Global equities erased most of the prior week’s gains after a string of disappointing economic releases and escalating tensions between the U.S. and China weighed on markets. A speech by Federal Reserve Chair Jerome Powell, in which he said that the U.S. economy is “subject to significant downside risks” in the months ahead and warned of “lasting damage to the productive capacity of the economy” also impacted sentiment. The Fed held out the possibility of further stimulus measures and stated that it was not considering cutting interest rates below 0%.
Reports surfaced during the week that Senate Republicans were considering legislation imposing sanctions on China due to its alleged lack of cooperation early in the coronavirus crisis. President Trump also told Fox Business that he had no interest in resuming talks with Chinese President Xi Jinping and that the U.S. might “cut off the whole relationship” with China, adding to investor caution.

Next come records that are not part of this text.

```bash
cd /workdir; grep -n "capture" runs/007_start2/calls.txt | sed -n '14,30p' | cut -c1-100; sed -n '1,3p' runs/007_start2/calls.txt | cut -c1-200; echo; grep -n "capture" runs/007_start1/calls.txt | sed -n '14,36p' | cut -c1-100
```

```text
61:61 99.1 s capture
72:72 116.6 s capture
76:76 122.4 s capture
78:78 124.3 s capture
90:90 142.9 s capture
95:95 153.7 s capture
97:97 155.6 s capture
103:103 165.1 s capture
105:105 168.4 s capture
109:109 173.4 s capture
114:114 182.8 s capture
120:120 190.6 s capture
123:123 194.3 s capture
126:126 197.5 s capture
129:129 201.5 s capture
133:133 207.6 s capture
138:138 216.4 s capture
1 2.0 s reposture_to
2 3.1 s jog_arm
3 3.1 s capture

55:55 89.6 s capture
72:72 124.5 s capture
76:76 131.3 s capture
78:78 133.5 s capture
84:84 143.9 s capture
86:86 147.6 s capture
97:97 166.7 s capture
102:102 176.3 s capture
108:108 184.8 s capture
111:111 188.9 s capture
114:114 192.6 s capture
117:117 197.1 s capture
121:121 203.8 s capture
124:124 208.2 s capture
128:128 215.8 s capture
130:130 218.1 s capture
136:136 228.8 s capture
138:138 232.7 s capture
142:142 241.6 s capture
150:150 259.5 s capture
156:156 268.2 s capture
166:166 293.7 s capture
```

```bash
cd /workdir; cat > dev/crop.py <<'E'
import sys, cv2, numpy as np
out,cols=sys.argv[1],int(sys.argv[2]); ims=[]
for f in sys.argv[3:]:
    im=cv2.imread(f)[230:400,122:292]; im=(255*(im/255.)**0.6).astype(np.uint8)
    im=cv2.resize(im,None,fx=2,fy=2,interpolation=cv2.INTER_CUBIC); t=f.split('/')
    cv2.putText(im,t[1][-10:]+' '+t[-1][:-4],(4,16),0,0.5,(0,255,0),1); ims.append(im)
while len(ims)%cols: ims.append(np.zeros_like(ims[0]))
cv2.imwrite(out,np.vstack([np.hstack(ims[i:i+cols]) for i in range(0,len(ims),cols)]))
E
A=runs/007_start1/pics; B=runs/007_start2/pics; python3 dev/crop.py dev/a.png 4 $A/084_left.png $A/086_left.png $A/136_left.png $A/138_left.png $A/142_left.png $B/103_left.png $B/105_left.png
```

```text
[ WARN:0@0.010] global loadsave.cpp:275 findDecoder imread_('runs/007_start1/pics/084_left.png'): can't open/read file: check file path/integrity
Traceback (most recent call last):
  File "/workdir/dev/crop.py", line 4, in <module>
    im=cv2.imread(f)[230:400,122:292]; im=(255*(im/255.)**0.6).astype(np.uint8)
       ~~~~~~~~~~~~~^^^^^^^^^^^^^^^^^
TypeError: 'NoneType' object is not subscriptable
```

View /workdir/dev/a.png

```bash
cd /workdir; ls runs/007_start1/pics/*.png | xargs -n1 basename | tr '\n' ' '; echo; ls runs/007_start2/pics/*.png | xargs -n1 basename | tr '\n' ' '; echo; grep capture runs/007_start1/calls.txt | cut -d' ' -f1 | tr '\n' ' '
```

On the economic front, U.S. retail sales and industrial production registered their steepest declines on record for the month of April, reflecting the full and sudden stop of economic activity. The number of Americans seeking unemployment benefits remained in the millions for an eighth straight week, totalling 2.98 million. A total of 36.5 million applications for unemployment insurance have been filed since the coronavirus began shutting down businesses in mid-March.
Europe’s economy contracted by a record 3.8% in the first quarter compared with the final three months of 2019. Similarly, the UK contracted by 2.0%, its biggest drop since late 2008. The ECB responded, reiterating that it stands ready to do everything necessary to support the euro area during the coronavirus crisis. It is fully prepared to increase the size of its emergency bond purchases and to adjust their composition by as much as necessary and for as long as needed.
Meanwhile, China has contended that it didn’t know until Jan. 19 how infectious the new coronavirus is, attempting to push back against accusations that it intentionally withheld information about the severity of the outbreak. Chinese data during the week was mixed with industrial production rebounding strongly in April, ahead of expectations, whilst retail sales remained weak.
Global equities sold off during the week. In the U.S., the Dow Jones (-2.65%), S&P 500 (-2.26%) and Nasdaq (-1.17%) Indices were all softer. Similarly, European and Asian markets were weaker with the Euro Stoxx 50 (-4.73%), FTSE 100 (-2.29%), Nikkei 225 (-0.70%) and Shanghai Composite Index (-0.93%) all negative.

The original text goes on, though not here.